Como ya se señaló, el tipo más común de matrimonio con un tipo de herencia autosómica recesiva es el matrimonio entre portadores heterocigotos. Entonces todas las características especificadas se observarán en los pedigríes. Sin embargo, en algunos casos, si hay una enfermedad autosómica recesiva en la familia, el pedigrí puede "adquirir la apariencia" de un tipo de herencia pseudodominante. Esto puede ocurrir en dos casos: 1) la enfermedad a menudo es causada
un gen recesivo que aparece; 2) la enfermedad es causada por un gen recesivo raro, pero la familia tiene un alto porcentaje de matrimonios consanguíneos (Fig. 8).
Si la patología causada por el gen recesivo no afecta la viabilidad del organismo y es bastante común en la población, entonces son posibles los matrimonios entre dos individuos con una enfermedad autosómica recesiva. De un matrimonio de este tipo (aa X aa), todos los hijos tendrán este fenotipo patológico. Por ejemplo, del matrimonio de dos albinos, todos los hijos serán albinos (Fig. 9). En el pedigrí fig.

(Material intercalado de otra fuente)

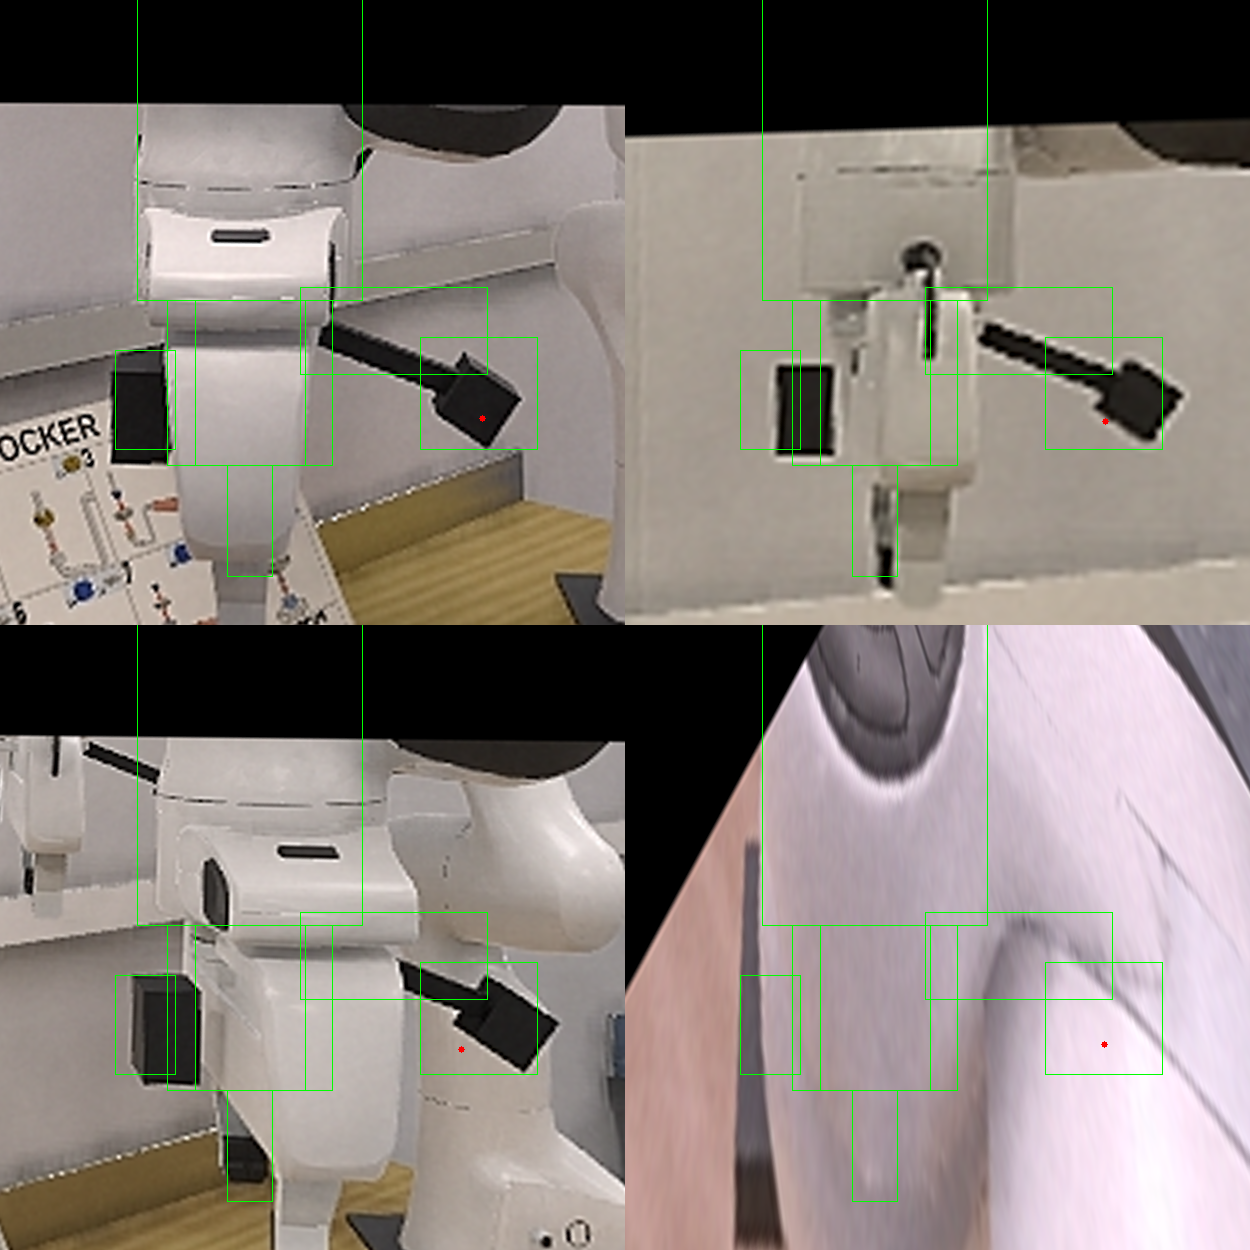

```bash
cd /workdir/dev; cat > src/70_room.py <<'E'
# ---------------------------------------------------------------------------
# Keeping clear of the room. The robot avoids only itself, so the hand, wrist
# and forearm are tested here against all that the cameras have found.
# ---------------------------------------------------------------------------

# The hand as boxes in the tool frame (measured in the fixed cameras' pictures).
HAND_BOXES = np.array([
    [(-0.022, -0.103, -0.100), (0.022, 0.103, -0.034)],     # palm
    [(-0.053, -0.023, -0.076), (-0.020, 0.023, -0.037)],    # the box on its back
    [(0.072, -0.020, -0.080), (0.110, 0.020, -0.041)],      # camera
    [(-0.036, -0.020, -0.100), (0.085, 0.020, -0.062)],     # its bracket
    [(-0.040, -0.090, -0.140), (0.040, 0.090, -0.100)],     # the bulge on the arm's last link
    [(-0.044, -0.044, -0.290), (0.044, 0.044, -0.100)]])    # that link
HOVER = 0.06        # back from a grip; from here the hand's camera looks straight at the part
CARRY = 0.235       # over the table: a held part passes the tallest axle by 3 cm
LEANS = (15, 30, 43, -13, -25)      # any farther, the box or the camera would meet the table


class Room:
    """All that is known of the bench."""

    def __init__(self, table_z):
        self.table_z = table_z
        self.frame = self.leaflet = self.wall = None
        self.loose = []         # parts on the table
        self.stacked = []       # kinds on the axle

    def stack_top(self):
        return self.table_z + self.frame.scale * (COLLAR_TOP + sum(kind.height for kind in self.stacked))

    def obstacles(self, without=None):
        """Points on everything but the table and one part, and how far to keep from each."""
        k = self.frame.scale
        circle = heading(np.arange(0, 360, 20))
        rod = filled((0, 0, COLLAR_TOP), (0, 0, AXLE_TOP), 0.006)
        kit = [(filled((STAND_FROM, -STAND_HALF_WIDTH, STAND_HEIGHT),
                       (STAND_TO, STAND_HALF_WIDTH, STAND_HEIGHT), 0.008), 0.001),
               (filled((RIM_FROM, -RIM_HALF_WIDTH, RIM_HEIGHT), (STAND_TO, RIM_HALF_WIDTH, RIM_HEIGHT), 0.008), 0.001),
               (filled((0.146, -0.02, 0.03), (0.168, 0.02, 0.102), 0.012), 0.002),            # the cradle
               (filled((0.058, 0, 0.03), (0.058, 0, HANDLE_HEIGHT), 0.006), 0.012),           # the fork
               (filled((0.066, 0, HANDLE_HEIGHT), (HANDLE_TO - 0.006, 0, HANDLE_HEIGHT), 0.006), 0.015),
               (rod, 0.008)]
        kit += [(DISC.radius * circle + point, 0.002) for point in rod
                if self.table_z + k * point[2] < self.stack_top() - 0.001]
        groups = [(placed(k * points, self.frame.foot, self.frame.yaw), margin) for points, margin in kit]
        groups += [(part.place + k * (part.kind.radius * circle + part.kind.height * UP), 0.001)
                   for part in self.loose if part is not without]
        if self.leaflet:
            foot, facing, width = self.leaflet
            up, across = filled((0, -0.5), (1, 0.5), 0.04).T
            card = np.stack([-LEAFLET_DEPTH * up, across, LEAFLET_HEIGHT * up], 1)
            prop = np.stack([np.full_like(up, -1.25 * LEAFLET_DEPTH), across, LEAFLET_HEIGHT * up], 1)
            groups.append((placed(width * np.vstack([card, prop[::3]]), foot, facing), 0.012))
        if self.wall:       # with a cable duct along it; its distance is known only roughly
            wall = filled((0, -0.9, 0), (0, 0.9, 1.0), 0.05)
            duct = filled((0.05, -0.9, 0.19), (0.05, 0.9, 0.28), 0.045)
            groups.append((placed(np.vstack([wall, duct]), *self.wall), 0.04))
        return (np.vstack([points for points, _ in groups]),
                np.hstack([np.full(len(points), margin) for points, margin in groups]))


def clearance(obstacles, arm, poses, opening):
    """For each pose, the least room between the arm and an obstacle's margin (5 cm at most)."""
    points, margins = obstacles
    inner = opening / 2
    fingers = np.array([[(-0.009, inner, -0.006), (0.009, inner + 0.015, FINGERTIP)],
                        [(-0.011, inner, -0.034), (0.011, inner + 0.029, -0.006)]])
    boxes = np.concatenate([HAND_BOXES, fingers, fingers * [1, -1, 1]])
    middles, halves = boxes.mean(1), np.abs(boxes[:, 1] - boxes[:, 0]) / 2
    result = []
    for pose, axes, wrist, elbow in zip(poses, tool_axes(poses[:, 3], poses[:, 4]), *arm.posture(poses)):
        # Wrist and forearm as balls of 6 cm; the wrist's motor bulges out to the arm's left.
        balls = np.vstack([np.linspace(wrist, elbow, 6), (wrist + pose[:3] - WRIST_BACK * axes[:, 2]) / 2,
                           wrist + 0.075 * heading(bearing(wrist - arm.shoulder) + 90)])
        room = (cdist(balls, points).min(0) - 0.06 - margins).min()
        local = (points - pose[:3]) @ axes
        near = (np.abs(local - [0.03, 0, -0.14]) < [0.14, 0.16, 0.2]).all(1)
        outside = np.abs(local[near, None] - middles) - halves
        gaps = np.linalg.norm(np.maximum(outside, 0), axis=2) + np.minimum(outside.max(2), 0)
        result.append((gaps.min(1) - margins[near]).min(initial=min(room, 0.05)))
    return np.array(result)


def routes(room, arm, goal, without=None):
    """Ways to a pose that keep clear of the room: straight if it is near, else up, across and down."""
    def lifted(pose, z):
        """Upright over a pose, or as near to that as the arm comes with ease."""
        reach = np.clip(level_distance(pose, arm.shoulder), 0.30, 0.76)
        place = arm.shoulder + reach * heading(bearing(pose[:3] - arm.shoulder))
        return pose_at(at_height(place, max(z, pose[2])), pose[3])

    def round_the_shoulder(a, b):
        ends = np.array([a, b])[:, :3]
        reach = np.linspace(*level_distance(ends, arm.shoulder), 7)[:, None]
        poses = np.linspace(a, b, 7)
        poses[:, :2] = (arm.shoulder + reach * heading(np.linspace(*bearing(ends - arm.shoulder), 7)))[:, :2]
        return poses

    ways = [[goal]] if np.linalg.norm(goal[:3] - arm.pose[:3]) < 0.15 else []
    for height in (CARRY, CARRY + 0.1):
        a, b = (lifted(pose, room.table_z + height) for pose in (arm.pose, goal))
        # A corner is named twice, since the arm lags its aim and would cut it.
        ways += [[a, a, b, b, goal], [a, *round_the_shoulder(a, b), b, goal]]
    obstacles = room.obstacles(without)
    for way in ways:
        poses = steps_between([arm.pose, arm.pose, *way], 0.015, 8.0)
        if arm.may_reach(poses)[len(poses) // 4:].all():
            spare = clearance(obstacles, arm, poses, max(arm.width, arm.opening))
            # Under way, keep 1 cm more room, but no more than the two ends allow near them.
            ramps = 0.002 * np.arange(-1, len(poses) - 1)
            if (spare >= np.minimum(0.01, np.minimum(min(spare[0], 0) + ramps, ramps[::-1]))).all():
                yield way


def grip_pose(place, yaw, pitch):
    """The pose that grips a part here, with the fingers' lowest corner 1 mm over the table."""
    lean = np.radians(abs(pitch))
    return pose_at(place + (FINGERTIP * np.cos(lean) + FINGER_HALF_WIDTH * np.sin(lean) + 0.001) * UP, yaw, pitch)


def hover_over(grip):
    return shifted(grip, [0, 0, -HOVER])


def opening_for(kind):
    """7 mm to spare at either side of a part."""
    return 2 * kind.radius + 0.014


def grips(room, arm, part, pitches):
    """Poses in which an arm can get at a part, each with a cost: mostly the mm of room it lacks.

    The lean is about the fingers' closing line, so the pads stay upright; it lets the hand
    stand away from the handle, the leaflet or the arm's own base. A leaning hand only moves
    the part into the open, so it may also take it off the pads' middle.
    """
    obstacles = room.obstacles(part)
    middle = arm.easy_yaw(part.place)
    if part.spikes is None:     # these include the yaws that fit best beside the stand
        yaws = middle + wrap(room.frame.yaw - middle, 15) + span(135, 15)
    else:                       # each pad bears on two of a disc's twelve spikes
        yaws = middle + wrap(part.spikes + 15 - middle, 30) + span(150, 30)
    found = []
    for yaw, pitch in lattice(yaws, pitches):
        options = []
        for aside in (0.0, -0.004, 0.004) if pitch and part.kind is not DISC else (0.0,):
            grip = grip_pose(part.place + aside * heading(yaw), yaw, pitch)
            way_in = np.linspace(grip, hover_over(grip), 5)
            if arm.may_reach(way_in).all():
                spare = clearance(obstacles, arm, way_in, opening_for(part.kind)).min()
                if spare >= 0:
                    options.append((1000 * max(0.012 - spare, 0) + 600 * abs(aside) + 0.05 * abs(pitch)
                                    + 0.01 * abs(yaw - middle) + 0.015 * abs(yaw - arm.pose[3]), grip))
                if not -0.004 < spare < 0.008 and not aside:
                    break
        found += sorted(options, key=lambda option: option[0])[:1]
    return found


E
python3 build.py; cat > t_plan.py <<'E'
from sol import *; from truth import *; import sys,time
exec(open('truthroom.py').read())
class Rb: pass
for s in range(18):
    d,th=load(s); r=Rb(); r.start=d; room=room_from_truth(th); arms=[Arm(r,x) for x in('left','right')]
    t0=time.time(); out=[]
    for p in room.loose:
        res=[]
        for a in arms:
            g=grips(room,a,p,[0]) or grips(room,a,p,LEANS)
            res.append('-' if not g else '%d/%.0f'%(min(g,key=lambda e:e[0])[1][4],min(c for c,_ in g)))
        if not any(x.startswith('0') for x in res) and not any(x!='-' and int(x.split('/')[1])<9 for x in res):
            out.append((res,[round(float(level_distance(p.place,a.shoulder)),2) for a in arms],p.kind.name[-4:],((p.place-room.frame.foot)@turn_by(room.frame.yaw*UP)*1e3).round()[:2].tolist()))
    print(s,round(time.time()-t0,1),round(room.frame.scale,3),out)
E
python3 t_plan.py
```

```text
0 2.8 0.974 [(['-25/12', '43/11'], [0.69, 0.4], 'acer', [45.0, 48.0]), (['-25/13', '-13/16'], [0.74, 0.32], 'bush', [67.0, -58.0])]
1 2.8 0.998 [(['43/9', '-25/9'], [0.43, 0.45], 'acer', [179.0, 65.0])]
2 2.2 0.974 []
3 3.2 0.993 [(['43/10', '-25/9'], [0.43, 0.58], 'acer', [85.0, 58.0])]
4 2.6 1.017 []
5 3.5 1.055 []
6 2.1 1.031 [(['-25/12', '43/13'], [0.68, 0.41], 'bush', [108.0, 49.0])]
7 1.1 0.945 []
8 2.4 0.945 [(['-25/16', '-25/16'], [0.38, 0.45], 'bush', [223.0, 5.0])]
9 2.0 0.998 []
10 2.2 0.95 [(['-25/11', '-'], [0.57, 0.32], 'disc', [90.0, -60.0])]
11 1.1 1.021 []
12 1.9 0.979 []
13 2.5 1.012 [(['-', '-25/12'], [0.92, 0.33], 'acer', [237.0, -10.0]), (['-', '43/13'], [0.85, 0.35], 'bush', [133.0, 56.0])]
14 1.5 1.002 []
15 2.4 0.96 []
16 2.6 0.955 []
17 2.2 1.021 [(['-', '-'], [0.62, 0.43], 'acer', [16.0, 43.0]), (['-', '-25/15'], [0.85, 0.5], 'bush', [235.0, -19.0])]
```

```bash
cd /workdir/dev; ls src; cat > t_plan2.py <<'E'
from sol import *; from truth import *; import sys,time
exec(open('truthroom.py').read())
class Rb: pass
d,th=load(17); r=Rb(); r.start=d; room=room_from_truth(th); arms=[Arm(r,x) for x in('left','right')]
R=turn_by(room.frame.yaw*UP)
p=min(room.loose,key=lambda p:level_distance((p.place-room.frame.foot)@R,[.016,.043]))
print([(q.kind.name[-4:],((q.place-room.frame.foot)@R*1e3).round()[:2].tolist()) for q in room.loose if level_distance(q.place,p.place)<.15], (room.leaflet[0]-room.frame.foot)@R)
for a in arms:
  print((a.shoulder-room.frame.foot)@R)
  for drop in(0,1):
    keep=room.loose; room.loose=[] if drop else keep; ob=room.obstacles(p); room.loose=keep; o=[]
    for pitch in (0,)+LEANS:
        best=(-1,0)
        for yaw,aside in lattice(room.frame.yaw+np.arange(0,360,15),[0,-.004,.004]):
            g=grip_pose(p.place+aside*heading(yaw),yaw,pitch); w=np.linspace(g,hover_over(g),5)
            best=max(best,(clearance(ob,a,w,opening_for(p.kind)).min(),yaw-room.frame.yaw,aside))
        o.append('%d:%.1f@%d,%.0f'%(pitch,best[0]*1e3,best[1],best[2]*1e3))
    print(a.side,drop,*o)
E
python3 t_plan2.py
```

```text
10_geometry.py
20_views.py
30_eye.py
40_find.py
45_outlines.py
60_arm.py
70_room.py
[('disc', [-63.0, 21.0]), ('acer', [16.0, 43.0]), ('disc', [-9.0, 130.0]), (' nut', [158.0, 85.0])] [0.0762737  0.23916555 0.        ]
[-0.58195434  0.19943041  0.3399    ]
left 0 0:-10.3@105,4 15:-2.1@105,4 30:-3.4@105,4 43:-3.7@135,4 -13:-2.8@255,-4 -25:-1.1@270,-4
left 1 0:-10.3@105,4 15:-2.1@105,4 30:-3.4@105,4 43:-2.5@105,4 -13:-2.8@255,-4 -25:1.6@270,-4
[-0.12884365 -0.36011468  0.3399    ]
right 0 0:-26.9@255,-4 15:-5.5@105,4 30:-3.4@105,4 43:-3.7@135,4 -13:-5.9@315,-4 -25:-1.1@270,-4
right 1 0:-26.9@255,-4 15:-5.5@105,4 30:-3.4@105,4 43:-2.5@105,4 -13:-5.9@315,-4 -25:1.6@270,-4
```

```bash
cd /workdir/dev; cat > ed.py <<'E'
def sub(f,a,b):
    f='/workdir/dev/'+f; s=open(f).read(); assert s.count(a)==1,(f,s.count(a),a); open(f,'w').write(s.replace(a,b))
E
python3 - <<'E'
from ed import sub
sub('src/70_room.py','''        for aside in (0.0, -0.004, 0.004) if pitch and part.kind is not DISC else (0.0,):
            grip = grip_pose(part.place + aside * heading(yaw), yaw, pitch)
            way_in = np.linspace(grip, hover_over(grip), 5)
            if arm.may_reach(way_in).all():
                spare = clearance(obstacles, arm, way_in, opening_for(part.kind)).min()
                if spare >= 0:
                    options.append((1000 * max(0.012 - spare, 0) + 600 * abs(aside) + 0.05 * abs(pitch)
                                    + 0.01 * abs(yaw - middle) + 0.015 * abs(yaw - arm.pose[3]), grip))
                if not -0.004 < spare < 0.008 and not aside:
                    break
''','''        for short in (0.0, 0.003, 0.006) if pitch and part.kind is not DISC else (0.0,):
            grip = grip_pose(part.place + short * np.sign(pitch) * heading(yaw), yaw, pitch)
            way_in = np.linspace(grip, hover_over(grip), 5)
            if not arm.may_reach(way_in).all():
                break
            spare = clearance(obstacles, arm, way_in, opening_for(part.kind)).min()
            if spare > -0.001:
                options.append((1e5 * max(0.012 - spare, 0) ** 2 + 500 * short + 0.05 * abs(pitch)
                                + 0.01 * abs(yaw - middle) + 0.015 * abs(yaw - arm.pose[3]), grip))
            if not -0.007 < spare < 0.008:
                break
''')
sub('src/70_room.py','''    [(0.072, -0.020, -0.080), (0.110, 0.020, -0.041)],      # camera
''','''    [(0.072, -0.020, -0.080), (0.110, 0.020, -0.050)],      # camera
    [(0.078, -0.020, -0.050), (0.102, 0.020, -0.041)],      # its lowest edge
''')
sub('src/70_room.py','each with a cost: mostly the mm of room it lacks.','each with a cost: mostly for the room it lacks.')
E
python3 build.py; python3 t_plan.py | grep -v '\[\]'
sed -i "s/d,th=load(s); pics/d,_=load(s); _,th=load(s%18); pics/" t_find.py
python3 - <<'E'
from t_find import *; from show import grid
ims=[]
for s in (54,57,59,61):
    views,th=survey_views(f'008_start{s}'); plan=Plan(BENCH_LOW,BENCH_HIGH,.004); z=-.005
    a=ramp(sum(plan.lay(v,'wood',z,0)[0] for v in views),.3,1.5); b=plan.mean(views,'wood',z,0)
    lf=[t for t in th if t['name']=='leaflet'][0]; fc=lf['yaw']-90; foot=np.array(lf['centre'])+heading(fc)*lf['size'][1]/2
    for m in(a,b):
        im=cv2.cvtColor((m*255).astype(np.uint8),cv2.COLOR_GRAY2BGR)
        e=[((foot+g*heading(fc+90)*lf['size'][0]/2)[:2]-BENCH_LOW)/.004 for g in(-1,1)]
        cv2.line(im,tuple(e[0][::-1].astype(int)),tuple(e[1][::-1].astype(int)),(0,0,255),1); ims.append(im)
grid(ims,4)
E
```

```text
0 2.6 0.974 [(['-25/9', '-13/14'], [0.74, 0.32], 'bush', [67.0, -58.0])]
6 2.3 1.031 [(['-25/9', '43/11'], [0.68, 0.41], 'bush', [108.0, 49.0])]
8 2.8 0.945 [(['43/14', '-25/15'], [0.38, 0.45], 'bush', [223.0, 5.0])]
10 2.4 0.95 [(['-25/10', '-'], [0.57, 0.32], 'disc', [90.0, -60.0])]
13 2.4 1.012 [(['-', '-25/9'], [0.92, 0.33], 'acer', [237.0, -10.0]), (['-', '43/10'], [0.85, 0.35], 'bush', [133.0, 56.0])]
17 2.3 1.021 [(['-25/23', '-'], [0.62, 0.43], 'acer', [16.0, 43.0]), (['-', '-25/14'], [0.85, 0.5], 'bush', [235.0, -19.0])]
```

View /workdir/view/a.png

La Figura 8 muestra la herencia de la alcaptonuria, una enfermedad autosómica recesiva. Debido a la alta frecuencia de matrimonios consanguíneos en la familia, el tipo de pedigrí se asemeja al del tipo de herencia dominante (tipo pseudodominante).
Con un tipo de herencia autosómica recesiva, como con una autosómica dominante, son posibles diferentes grados de expresividad del rasgo y frecuencia de penetrancia.
Muy a menudo, las enfermedades recesivas ocurren esporádicamente en familias. En este caso, la aparición de un niño enfermo puede ser el resultado del primer matrimonio en la familia entre padres heterocigotos, o puede ocurrir en el matrimonio de un portador heterocigoto con uno sano, en cuya célula germinal se ha producido la mutación primaria. ocurrió. Para evaluar correctamente un caso esporádico de una enfermedad recesiva y establecer el grado de riesgo de tener otros hijos enfermos, es necesario determinar el estado de portador heterocigoto. Ahora se han desarrollado pruebas que pueden detectar diferencias fenotípicas sutiles entre portadores heterocigotos e individuos sanos.